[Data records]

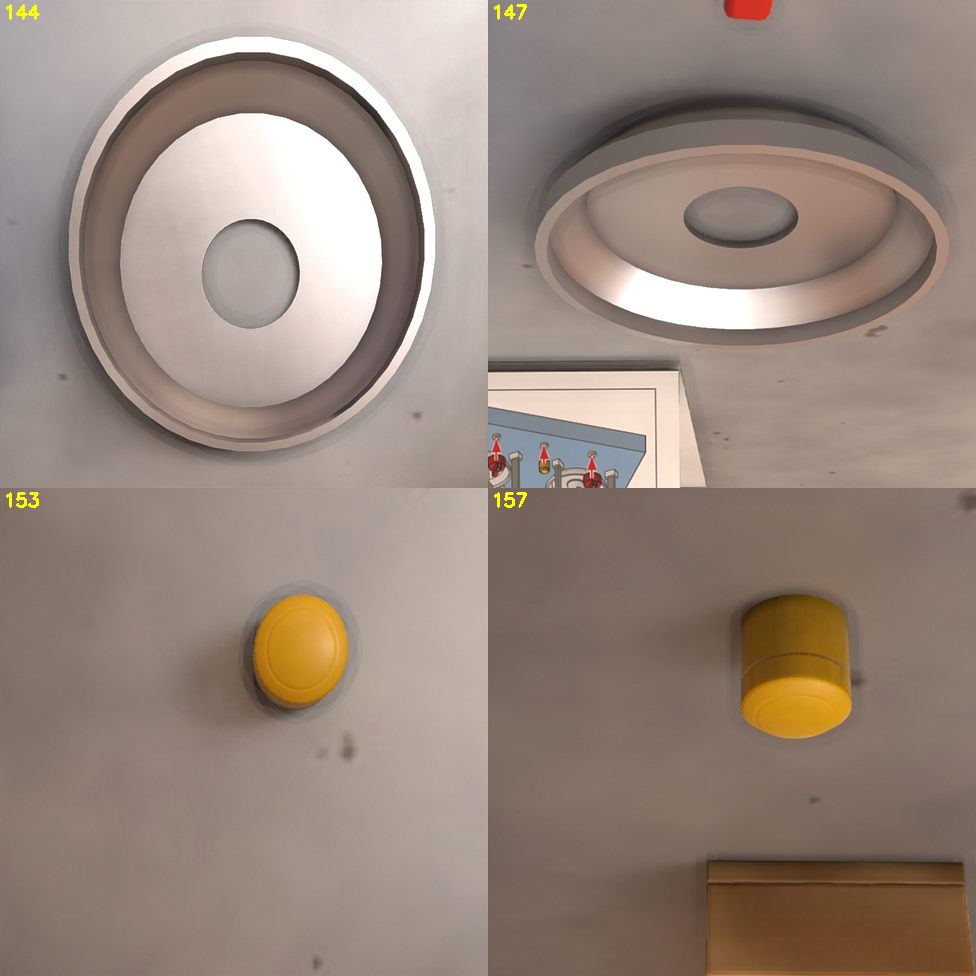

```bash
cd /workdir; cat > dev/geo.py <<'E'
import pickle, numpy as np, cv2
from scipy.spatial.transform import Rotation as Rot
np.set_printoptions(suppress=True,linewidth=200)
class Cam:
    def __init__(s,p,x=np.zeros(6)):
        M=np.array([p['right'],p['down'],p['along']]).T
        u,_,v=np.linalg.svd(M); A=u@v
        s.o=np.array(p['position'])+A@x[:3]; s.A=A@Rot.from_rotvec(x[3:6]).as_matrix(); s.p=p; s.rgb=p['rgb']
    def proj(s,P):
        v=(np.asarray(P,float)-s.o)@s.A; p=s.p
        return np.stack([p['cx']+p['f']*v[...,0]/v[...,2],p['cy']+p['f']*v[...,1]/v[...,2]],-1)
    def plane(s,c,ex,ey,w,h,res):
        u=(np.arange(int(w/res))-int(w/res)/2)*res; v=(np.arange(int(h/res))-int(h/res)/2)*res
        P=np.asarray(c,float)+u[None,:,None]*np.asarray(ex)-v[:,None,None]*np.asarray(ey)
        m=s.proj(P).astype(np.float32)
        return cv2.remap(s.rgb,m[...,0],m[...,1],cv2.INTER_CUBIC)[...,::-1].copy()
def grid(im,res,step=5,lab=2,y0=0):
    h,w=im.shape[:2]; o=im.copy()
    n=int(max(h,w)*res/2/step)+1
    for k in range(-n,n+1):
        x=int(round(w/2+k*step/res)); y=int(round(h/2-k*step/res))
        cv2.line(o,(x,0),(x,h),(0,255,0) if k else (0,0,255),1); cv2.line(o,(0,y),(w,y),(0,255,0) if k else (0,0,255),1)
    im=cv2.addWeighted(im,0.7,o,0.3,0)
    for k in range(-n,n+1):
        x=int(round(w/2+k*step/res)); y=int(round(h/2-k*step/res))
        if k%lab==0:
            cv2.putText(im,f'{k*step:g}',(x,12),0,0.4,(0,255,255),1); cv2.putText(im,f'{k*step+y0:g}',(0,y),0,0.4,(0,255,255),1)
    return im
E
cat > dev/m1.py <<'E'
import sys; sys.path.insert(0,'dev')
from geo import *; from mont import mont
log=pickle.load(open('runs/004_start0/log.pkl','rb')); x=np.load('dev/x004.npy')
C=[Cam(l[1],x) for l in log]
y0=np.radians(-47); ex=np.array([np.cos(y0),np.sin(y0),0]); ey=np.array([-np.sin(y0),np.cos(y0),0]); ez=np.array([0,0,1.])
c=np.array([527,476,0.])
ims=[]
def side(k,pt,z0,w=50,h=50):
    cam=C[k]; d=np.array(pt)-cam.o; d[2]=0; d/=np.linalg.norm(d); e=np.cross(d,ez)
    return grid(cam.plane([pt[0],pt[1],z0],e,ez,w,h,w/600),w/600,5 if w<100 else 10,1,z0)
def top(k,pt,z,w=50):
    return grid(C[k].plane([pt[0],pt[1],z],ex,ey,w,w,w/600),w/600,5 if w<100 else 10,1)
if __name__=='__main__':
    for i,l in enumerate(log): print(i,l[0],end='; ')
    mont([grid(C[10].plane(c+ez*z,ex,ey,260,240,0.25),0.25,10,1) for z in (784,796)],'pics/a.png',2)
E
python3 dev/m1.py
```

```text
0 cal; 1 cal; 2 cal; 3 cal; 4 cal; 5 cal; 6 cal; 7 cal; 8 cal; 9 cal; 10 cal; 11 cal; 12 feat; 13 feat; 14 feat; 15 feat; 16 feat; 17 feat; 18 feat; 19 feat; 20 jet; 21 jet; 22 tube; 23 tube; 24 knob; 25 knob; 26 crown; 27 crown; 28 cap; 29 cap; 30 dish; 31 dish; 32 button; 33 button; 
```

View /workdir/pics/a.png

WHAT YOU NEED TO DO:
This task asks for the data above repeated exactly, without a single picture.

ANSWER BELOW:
```bash
cd /workdir; cat > dev/geo.py <<'E'
import pickle, numpy as np, cv2
from scipy.spatial.transform import Rotation as Rot
np.set_printoptions(suppress=True,linewidth=200)
class Cam:
    def __init__(s,p,x=np.zeros(6)):
        M=np.array([p['right'],p['down'],p['along']]).T
        u,_,v=np.linalg.svd(M); A=u@v
        s.o=np.array(p['position'])+A@x[:3]; s.A=A@Rot.from_rotvec(x[3:6]).as_matrix(); s.p=p; s.rgb=p['rgb']
    def proj(s,P):
        v=(np.asarray(P,float)-s.o)@s.A; p=s.p
        return np.stack([p['cx']+p['f']*v[...,0]/v[...,2],p['cy']+p['f']*v[...,1]/v[...,2]],-1)
    def plane(s,c,ex,ey,w,h,res):
        u=(np.arange(int(w/res))-int(w/res)/2)*res; v=(np.arange(int(h/res))-int(h/res)/2)*res
        P=np.asarray(c,float)+u[None,:,None]*np.asarray(ex)-v[:,None,None]*np.asarray(ey)
        m=s.proj(P).astype(np.float32)
        return cv2.remap(s.rgb,m[...,0],m[...,1],cv2.INTER_CUBIC)[...,::-1].copy()
def grid(im,res,step=5,lab=2,y0=0):
    h,w=im.shape[:2]; o=im.copy()
    n=int(max(h,w)*res/2/step)+1
    for k in range(-n,n+1):
        x=int(round(w/2+k*step/res)); y=int(round(h/2-k*step/res))
        cv2.line(o,(x,0),(x,h),(0,255,0) if k else (0,0,255),1); cv2.line(o,(0,y),(w,y),(0,255,0) if k else (0,0,255),1)
    im=cv2.addWeighted(im,0.7,o,0.3,0)
    for k in range(-n,n+1):
        x=int(round(w/2+k*step/res)); y=int(round(h/2-k*step/res))
        if k%lab==0:
            cv2.putText(im,f'{k*step:g}',(x,12),0,0.4,(0,255,255),1); cv2.putText(im,f'{k*step+y0:g}',(0,y),0,0.4,(0,255,255),1)
    return im
E
cat > dev/m1.py <<'E'
import sys; sys.path.insert(0,'dev')
from geo import *; from mont import mont
log=pickle.load(open('runs/004_start0/log.pkl','rb')); x=np.load('dev/x004.npy')
C=[Cam(l[1],x) for l in log]
y0=np.radians(-47); ex=np.array([np.cos(y0),np.sin(y0),0]); ey=np.array([-np.sin(y0),np.cos(y0),0]); ez=np.array([0,0,1.])
c=np.array([527,476,0.])
ims=[]
def side(k,pt,z0,w=50,h=50):
    cam=C[k]; d=np.array(pt)-cam.o; d[2]=0; d/=np.linalg.norm(d); e=np.cross(d,ez)
    return grid(cam.plane([pt[0],pt[1],z0],e,ez,w,h,w/600),w/600,5 if w<100 else 10,1,z0)
def top(k,pt,z,w=50):
    return grid(C[k].plane([pt[0],pt[1],z],ex,ey,w,w,w/600),w/600,5 if w<100 else 10,1)
if __name__=='__main__':
    for i,l in enumerate(log): print(i,l[0],end='; ')
    mont([grid(C[10].plane(c+ez*z,ex,ey,260,240,0.25),0.25,10,1) for z in (784,796)],'pics/a.png',2)
E
python3 dev/m1.py
```

```text
0 cal; 1 cal; 2 cal; 3 cal; 4 cal; 5 cal; 6 cal; 7 cal; 8 cal; 9 cal; 10 cal; 11 cal; 12 feat; 13 feat; 14 feat; 15 feat; 16 feat; 17 feat; 18 feat; 19 feat; 20 jet; 21 jet; 22 tube; 23 tube; 24 knob; 25 knob; 26 crown; 27 crown; 28 cap; 29 cap; 30 dish; 31 dish; 32 button; 33 button; 
```

View /workdir/pics/a.png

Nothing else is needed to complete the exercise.